Brouhard et al. also observed several other interesting properties of XMAP215. First, it forms a 1:1 complex with tubulin, even in the presence of excess tubulin. This 1:1 stoichiometry is supported by gel filtration, analytical ultracentrifugation, and single molecule fluorescence intensity measurements, and it matches the 1:1 binding of tubulin to the budding yeast XMAP215 homolog Stu2p (a dimer containing four TOG domains) (Al-Bassam, 2006). Second, like Stu2p, the elongated XMAP215 molecule undergoes a substantial compaction when it binds a tubulin dimer, possibly wrapping around the dimer. Third, XMAP215 molecules undergo one-dimensional diffusion on the microtubule lattice, a property reminiscent of several other proteins—such as Kif1A, MCAK, the Dam1/DASH complex—and expected to increase their rate of targeting to microtubule ends (Helenius et al., 2006). Fourth, in the absence of free tubulin, XMAP215 depolymerizes microtubules. This reversibility suggests that XMAP215 acts like a traditional catalyst, capable of promoting either assembly or disassembly by stabilizing a high energy transition state on the biochemical reaction pathway for tubulin addition.
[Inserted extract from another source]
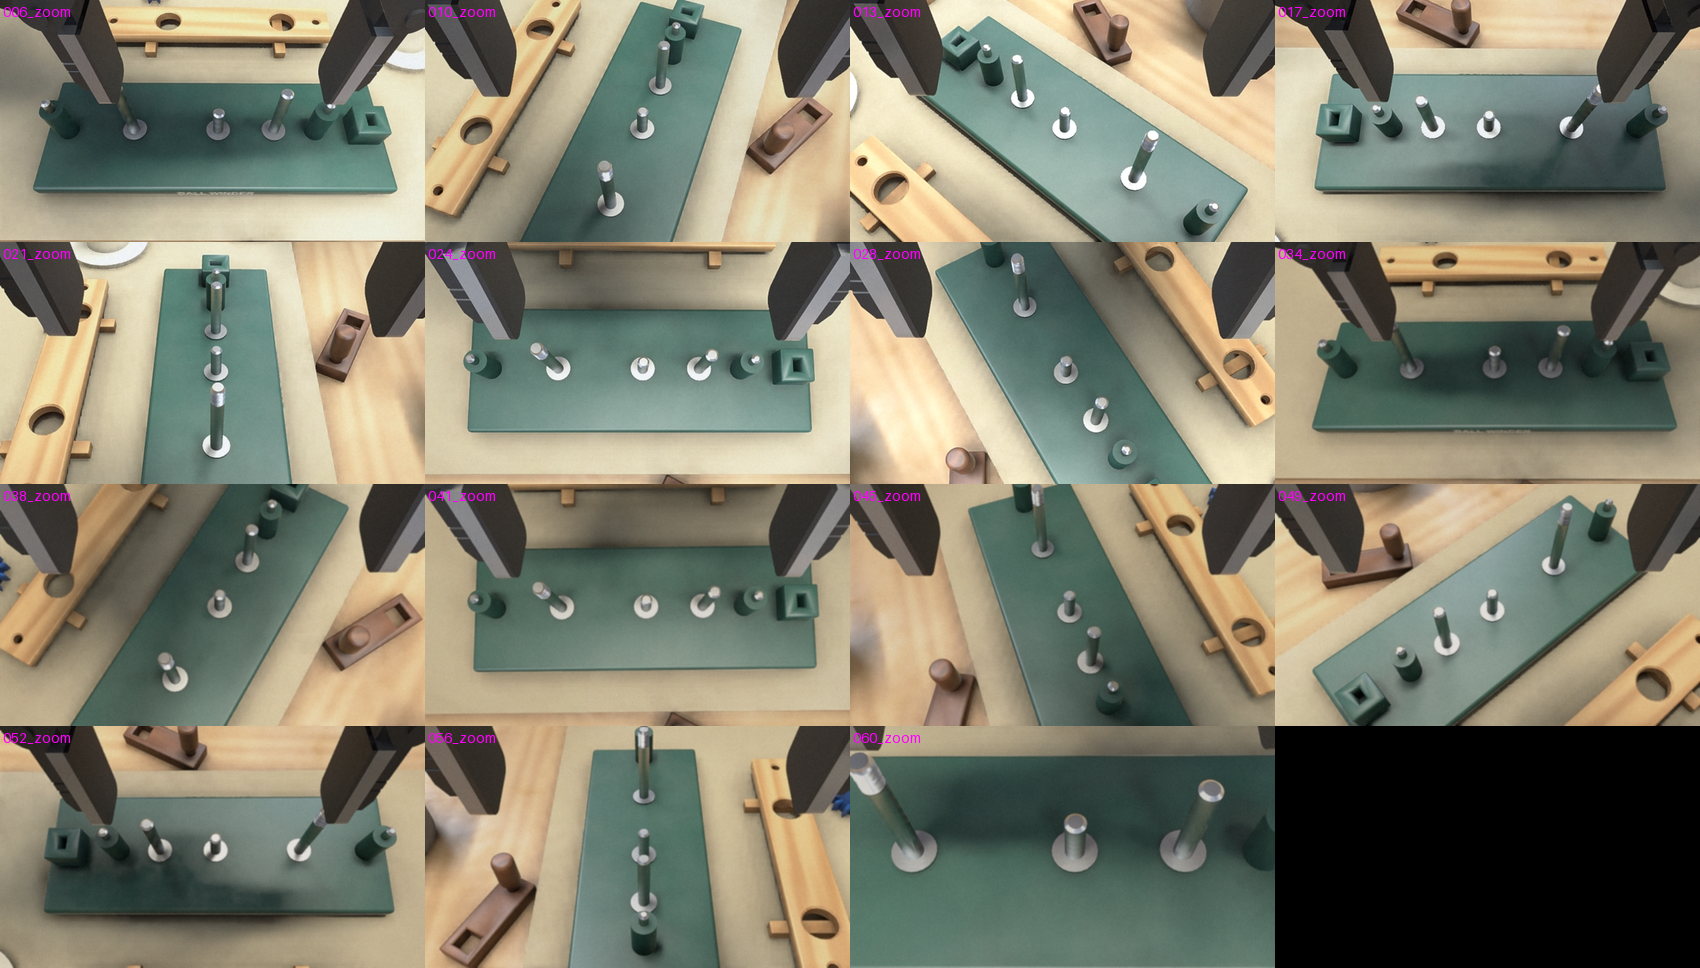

Based on their observations, Brouhard et al. (2008) argue that XMAP215 does not act as a template to promote the pre-assembly of tubulin protofilaments but rather acts as a processive polymerase, catalyzing the addition of ≥ 25 tubulin dimers as it moves with an assembling microtubule tip. The 1:1 stoichiometry of the XMAP215:tubulin complex is perhaps the best evidence against the template model. However, it is important to note that the stoichiometry of the XMAP215:tubulin complex was measured under conditions where microtubules do not assemble. The movement of tip-bound XMAP215 molecules with growing tips strongly suggests processive assembly catalysis. An additional argument for processive catalysis is based on a diffusion-based mass transfer calculation showing that end targeting of an XMAP215 molecule via lattice diffusion is too slow to account for the rate of tubulin addition at the tip. However, some XMAP215 appears to bind the tip directly i.e., without first diffusing on the lattice (see Figure 2C). Any population of XMAP215 that is targeted directly to the tip is ignored in the mass transfer calculations but in principle could account for the discrepancy between growth rate and targeting via lattice diffusion. Nevertheless, the hypothesis of a processive assembly catalyst is compelling.

Many questions remain about how XMAP215 and its homologs function in cells and how they are regulated. The approach taken by Brouhard et al. (2008) of reconstitution from pure components followed by interrogation using single molecule techniques will undoubtedly be crucial for uncovering in mechanistic detail how these and other tip-binding proteins work.